In its heyday 40 gardeners toiled away in and around the Walled Garden, today we have just 5 (plus a small but invaluable team of volunteers). In the latter half of the 19th century, under the supervision of Head Gardener John Webster, the walled garden was known as one of the finest in Britain. The Gardener’s Chronicle gave the following description of the garden: ‘Having long been famous for the abundance and high quality of the fruits they produce; and even in untoward seasons, when the majority of orchards and gardens display poor crops of fruit, Mr. Webster can show many varieties in abundance. The same fruitful feature may be observed in the vineries and other glass structures, which are fully stored with the fruits, flowers and plants in demand in the ducal establishment’.

John Webster’s son took over as head gardener in 1890, and his grandson was apprenticed in the garden but tragically was killed in action at the Battle of Vimy Ridge in 1917. Dozens of young men from the Gordon Castle estate lost their lives during the First World War, including Lord Bernard Gordon Lennox, leading to crippling death duties that eventually led to the sad decline of the estate and walled garden.

I like to think that the walls still hold the memories of those who built and cared for the garden through the years and perhaps one day the walled garden will regain its reputation for ‘the abundance and high quality’ of the fruits we produce.

9 Comments

  • I’m reading this post while I sit in Palm Springs, CA . My garden here is cacti….but the Webster spirit of plant care is still in the genes. I’m Ian Webster. The John Webster in the article is my great grandfather. Fantastic to follow the re-birth of the walled Garden.

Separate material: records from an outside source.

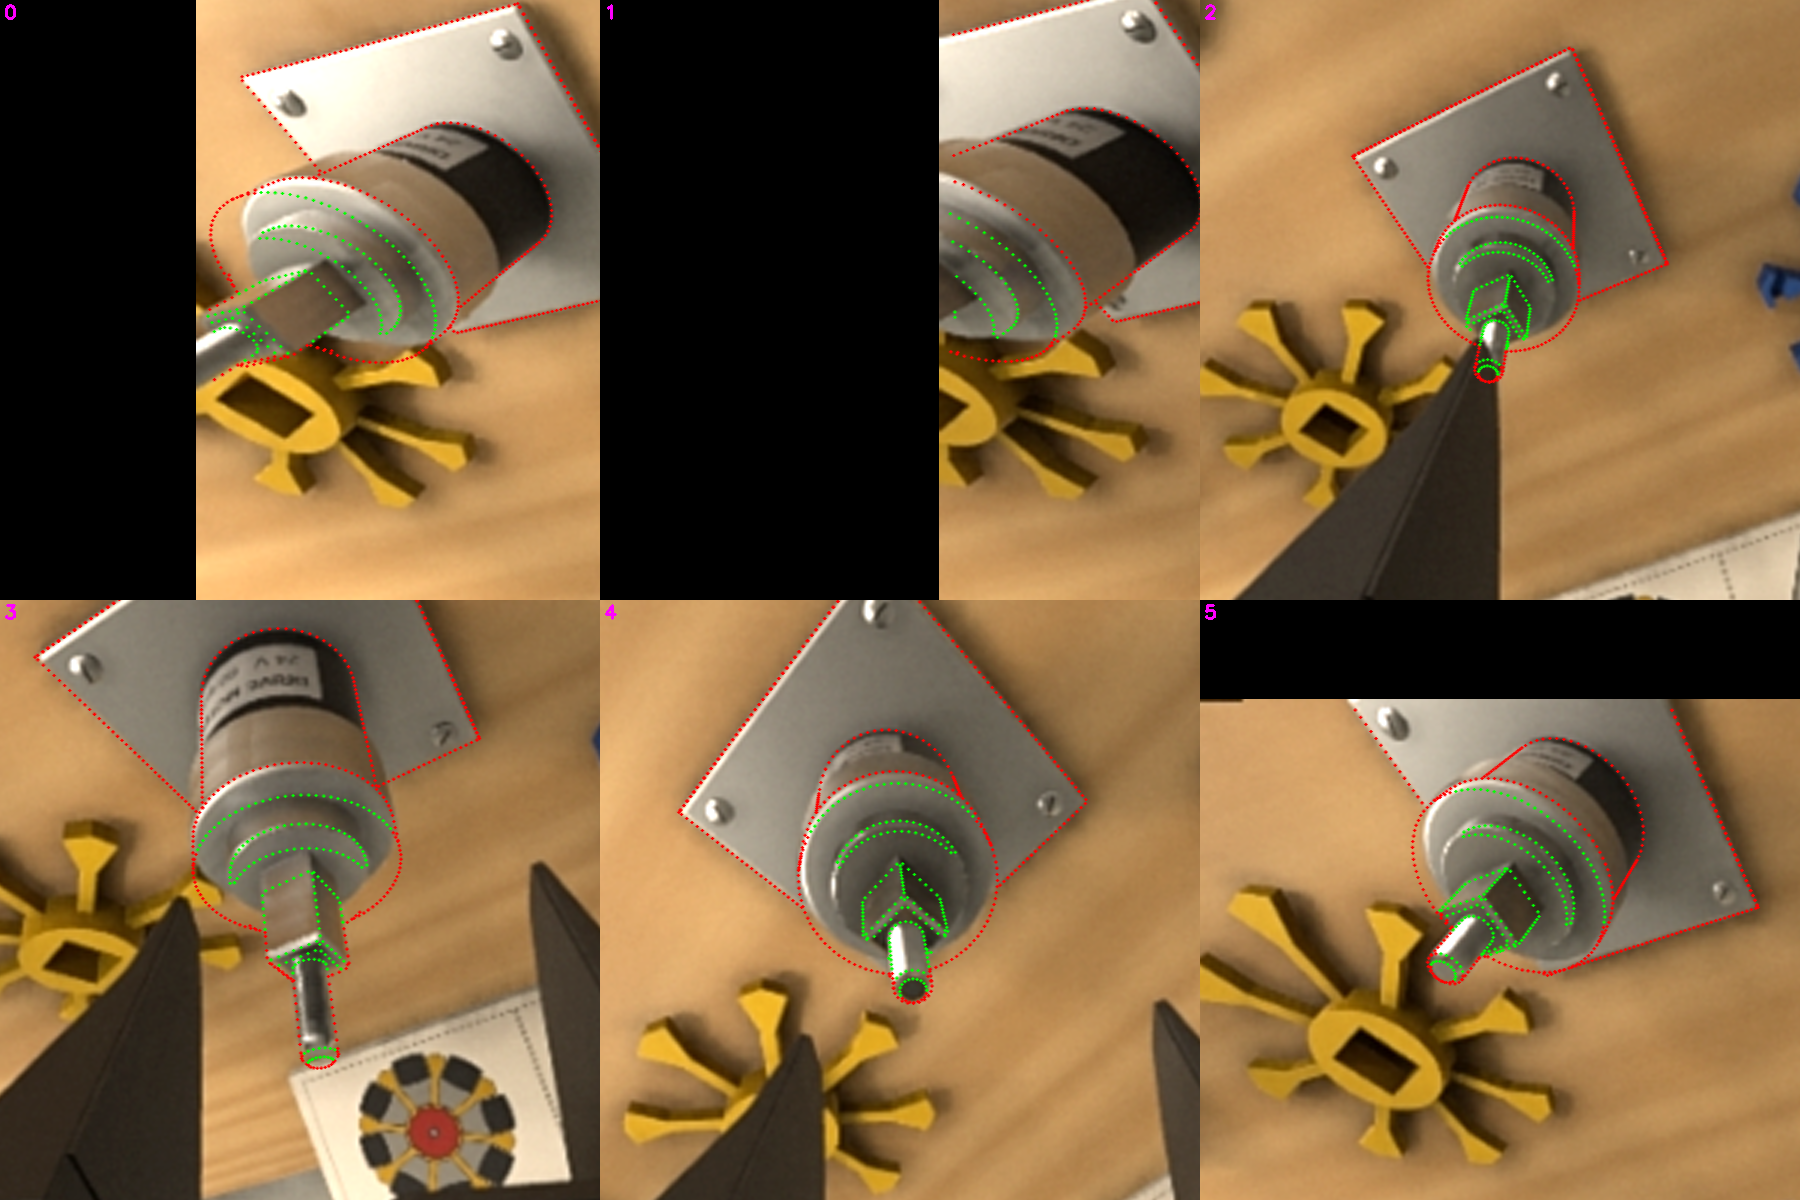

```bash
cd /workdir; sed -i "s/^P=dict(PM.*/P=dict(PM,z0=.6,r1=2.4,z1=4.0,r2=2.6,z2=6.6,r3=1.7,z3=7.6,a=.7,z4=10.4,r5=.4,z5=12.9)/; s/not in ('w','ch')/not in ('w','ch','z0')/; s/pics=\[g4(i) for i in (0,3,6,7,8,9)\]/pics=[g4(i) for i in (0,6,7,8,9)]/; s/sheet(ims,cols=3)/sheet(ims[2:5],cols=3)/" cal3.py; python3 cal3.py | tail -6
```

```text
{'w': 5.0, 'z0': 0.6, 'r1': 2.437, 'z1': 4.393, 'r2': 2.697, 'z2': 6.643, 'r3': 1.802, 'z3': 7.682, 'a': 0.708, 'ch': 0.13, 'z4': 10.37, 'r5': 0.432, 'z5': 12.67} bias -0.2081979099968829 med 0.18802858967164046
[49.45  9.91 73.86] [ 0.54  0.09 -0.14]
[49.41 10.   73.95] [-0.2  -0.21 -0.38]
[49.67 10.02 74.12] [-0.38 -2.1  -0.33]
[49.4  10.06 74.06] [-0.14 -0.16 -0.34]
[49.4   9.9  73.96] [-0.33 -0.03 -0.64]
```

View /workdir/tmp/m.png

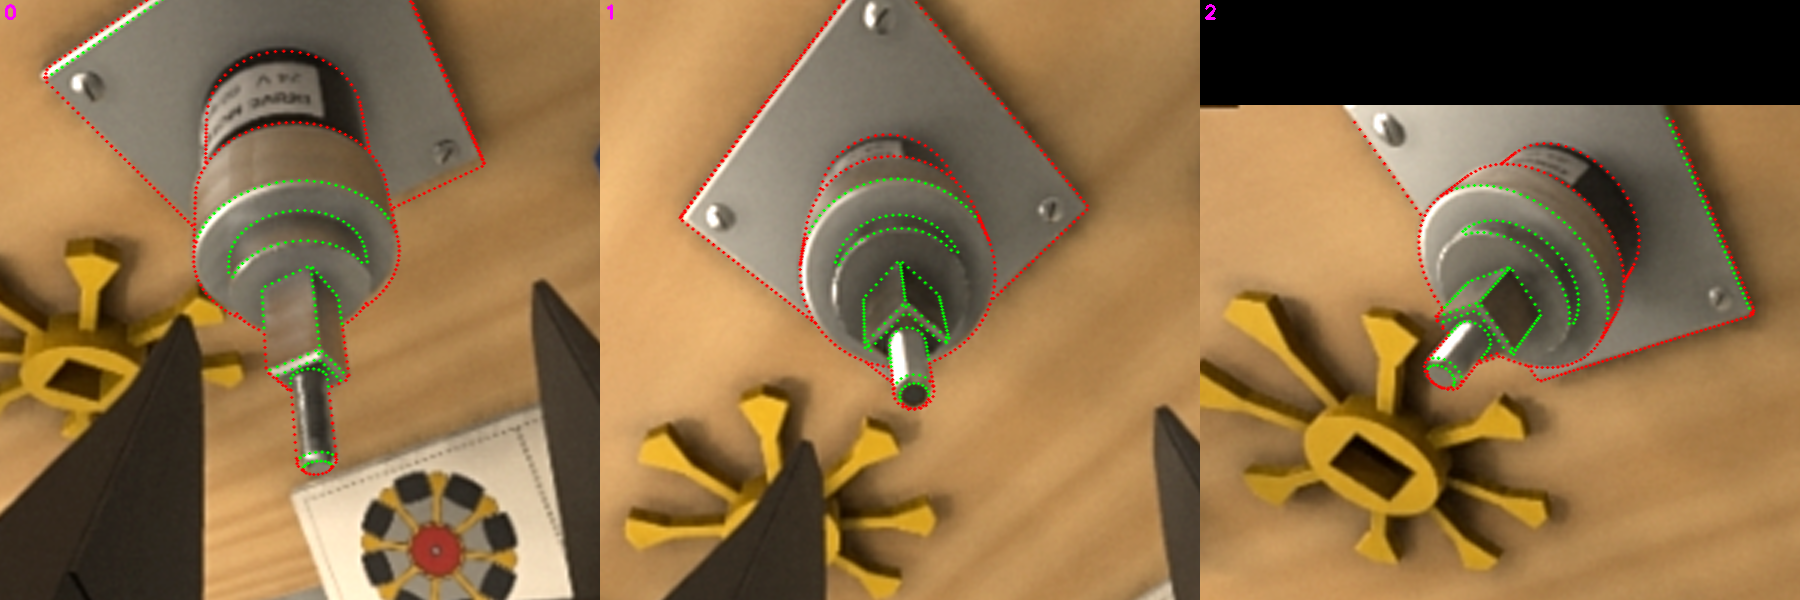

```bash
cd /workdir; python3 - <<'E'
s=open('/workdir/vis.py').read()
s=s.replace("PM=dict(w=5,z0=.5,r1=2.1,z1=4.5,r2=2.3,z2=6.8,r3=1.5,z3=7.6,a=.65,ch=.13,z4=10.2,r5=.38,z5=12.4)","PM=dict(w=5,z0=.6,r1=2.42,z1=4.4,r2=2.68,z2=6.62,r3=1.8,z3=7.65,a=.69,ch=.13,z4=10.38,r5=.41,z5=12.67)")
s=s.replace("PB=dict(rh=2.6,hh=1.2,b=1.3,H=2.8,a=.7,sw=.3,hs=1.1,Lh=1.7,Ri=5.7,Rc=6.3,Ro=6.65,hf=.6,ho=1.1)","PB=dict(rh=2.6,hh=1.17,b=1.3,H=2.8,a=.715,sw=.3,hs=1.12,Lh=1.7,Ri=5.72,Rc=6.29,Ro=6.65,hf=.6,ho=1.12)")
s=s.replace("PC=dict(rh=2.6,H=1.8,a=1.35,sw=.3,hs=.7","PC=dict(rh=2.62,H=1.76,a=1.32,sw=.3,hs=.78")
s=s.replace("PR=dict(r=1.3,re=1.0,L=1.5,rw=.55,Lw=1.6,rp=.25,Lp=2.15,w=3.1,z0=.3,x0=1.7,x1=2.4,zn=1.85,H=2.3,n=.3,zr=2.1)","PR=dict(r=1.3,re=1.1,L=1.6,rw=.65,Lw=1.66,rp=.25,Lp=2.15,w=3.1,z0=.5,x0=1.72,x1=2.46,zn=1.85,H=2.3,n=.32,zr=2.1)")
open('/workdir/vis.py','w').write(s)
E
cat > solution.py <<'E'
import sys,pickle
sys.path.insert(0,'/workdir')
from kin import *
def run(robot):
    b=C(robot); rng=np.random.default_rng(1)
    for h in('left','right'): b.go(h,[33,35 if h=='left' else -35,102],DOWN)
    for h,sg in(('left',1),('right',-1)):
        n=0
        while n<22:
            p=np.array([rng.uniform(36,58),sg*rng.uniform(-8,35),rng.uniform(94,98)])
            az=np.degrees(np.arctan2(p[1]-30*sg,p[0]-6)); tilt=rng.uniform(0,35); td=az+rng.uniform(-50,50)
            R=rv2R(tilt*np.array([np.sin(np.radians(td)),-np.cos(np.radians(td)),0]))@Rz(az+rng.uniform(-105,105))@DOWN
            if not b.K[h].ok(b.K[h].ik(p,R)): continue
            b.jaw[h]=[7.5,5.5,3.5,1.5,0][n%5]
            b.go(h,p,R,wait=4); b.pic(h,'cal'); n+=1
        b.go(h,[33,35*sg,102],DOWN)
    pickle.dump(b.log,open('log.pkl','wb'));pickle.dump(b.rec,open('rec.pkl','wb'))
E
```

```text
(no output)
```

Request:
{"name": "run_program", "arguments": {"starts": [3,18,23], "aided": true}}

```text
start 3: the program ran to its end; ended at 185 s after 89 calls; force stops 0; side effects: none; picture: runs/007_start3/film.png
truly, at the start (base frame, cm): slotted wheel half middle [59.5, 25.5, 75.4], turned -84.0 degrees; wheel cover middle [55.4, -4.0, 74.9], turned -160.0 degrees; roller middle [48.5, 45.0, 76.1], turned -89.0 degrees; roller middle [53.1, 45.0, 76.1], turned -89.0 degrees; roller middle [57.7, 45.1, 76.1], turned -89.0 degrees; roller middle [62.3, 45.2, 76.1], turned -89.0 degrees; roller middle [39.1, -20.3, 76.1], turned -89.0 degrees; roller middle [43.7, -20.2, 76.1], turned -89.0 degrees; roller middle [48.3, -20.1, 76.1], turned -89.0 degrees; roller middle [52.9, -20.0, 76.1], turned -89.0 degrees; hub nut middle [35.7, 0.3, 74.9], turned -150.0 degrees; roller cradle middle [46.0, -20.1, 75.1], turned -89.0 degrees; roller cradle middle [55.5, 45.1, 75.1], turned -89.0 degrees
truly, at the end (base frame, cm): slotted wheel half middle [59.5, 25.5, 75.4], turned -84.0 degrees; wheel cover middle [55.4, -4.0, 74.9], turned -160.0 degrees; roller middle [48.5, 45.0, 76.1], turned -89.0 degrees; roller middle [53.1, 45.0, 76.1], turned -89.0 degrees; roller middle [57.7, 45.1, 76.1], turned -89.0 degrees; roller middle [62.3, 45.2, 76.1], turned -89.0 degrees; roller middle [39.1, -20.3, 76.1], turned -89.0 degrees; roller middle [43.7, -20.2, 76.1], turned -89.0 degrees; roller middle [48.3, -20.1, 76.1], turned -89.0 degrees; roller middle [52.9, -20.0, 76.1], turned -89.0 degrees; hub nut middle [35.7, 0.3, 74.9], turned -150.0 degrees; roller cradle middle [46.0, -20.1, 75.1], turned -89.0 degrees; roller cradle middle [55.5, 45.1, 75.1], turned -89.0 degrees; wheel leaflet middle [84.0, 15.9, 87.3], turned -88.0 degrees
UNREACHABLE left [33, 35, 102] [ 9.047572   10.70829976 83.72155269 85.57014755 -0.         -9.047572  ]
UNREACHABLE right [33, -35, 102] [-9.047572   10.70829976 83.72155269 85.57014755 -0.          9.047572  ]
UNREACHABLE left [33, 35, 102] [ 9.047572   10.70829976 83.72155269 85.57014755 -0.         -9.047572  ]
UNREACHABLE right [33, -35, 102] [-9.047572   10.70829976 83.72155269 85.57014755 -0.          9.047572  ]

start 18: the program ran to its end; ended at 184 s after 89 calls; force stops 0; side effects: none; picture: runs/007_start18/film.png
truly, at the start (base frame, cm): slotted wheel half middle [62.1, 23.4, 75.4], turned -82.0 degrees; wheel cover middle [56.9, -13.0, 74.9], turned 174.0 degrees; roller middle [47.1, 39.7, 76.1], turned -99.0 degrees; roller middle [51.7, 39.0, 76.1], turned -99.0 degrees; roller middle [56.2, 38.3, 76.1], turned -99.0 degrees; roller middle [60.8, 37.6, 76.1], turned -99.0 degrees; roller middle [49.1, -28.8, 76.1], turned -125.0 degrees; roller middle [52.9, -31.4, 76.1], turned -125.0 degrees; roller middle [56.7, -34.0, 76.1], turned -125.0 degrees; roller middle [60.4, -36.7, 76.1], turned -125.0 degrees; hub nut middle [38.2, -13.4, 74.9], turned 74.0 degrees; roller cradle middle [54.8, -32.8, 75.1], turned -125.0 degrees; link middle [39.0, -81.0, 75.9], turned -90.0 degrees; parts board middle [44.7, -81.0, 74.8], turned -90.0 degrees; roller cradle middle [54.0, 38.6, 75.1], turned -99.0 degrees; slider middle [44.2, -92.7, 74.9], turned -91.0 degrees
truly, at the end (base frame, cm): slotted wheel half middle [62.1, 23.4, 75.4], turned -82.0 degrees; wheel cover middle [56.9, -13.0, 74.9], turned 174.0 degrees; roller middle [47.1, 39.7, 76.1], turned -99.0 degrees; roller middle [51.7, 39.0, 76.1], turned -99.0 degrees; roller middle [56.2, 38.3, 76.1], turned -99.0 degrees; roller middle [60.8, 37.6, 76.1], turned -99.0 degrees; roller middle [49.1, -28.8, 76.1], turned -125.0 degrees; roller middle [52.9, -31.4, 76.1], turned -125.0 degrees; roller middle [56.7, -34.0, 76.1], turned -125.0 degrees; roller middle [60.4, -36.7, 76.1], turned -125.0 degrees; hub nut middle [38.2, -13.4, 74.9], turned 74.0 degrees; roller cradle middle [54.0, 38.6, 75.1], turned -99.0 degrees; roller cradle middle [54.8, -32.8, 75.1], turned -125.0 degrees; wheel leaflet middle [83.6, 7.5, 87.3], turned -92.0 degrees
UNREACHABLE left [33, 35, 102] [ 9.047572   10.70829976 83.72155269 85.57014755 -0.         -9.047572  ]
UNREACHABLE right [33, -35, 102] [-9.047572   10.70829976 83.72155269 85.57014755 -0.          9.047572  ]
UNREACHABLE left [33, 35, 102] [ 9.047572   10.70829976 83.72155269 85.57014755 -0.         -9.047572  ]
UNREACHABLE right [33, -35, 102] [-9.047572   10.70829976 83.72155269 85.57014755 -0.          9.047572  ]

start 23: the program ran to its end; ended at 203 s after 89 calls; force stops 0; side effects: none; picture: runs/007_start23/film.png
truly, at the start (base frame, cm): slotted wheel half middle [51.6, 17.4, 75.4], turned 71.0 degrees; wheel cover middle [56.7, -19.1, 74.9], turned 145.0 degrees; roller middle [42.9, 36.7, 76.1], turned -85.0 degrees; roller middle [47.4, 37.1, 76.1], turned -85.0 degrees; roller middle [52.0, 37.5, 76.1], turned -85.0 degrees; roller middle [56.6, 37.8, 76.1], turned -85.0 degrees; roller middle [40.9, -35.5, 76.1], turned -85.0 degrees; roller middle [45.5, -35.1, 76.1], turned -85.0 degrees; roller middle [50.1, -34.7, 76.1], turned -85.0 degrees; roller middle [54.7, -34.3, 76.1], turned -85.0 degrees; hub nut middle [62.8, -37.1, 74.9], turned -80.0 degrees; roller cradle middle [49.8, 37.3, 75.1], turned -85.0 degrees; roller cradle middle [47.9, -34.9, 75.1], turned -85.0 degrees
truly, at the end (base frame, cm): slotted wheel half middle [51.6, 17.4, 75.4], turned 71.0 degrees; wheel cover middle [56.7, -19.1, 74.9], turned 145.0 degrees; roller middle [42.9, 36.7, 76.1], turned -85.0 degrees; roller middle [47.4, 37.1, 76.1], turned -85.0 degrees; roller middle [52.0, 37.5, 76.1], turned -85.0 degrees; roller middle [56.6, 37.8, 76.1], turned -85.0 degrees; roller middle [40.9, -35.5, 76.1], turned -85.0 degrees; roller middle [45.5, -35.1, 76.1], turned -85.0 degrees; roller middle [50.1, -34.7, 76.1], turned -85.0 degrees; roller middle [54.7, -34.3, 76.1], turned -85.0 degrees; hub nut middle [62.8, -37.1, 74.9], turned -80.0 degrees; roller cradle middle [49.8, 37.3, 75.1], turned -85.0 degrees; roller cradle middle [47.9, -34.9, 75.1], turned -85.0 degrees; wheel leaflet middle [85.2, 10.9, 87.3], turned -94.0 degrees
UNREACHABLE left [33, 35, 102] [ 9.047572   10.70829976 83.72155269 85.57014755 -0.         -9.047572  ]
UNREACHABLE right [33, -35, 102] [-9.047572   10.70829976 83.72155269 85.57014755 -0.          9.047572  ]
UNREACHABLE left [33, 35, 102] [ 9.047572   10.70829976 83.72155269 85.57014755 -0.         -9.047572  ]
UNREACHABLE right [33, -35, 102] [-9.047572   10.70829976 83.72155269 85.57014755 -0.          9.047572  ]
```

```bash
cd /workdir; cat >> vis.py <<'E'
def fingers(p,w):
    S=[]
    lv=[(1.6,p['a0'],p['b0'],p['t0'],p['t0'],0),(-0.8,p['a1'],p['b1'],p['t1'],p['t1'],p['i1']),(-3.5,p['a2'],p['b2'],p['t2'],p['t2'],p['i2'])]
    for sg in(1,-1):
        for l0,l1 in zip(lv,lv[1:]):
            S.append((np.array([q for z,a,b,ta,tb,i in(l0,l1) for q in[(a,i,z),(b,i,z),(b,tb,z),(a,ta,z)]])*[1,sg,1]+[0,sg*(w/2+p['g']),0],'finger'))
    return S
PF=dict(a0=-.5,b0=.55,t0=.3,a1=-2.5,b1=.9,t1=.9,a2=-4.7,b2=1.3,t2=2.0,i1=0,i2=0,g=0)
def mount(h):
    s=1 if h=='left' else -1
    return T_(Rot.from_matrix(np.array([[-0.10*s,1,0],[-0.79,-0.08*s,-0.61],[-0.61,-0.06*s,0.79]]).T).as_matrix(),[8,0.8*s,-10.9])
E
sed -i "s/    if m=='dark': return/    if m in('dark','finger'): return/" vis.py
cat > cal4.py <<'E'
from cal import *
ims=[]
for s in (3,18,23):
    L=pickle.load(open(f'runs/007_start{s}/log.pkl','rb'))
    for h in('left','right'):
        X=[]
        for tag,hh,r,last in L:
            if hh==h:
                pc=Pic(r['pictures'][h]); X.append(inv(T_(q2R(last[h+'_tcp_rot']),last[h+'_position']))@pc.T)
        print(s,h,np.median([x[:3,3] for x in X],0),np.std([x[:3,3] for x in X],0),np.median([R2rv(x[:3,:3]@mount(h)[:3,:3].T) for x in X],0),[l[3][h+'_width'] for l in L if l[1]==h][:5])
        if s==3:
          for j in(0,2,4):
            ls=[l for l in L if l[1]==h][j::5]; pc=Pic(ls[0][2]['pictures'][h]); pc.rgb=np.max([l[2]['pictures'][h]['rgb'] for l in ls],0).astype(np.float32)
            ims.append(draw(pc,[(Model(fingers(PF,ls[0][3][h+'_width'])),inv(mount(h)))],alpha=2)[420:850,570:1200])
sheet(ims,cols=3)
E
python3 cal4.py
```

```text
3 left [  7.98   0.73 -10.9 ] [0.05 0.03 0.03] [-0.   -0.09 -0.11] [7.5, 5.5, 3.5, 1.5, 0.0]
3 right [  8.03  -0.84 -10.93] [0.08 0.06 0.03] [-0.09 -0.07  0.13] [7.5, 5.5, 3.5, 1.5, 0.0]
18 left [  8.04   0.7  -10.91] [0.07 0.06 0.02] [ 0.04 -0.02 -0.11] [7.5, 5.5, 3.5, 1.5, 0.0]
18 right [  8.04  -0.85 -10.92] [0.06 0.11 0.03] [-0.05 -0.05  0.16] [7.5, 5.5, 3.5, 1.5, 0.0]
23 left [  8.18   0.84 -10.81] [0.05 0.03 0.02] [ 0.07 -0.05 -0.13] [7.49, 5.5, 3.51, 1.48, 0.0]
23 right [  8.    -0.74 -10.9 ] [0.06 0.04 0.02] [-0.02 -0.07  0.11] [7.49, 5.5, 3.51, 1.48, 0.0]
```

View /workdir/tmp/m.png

    • Hello, my name is Moira Napper, nee Beattie. In the 1960s my family used to go on holiday to Lossiemouth and stayed at Laverock Bank Hotel. There we met Charlie and Helen Webster and their son, also called Ian, who lived in Glasgow. Charlie was a lovely man and I remember him going to visit “aunts” at Gordon Castle and that his uncle had worked in the gardens there, but I didn’t realise that he had in fact been head gardener. I now live in Nairn and have visited the walled garden several times. I can never get over the sheer size of it and the beautiful head gardeners cottage which is built into one of the walls. I guess you must be a nephew, or indeed great nephew of Charlie’s.

      • Mira: this is Ian, who you played with all those years ago at Laverock Bank Hotel. Would love to catch up.

  • Mira: this is Ian, who you played with all those years ago at Laverock Bank Hotel. Would love to catch up.

    • Ian, so good to receive your reply! I should love to catch up with you too! What wonderful holidays they were all those years ago. Lossiemouth still remains a very special place in my heart. For the past 5+ years I have been living in Nairn. I’m not sure how we can catch up without it being “aired”,” so to speak, publicly. Alas, I am not altogether a child of the digital age. Unlike yourself I imagine – you were always super-clever. Let me know how you think we can communicate on a less public platform.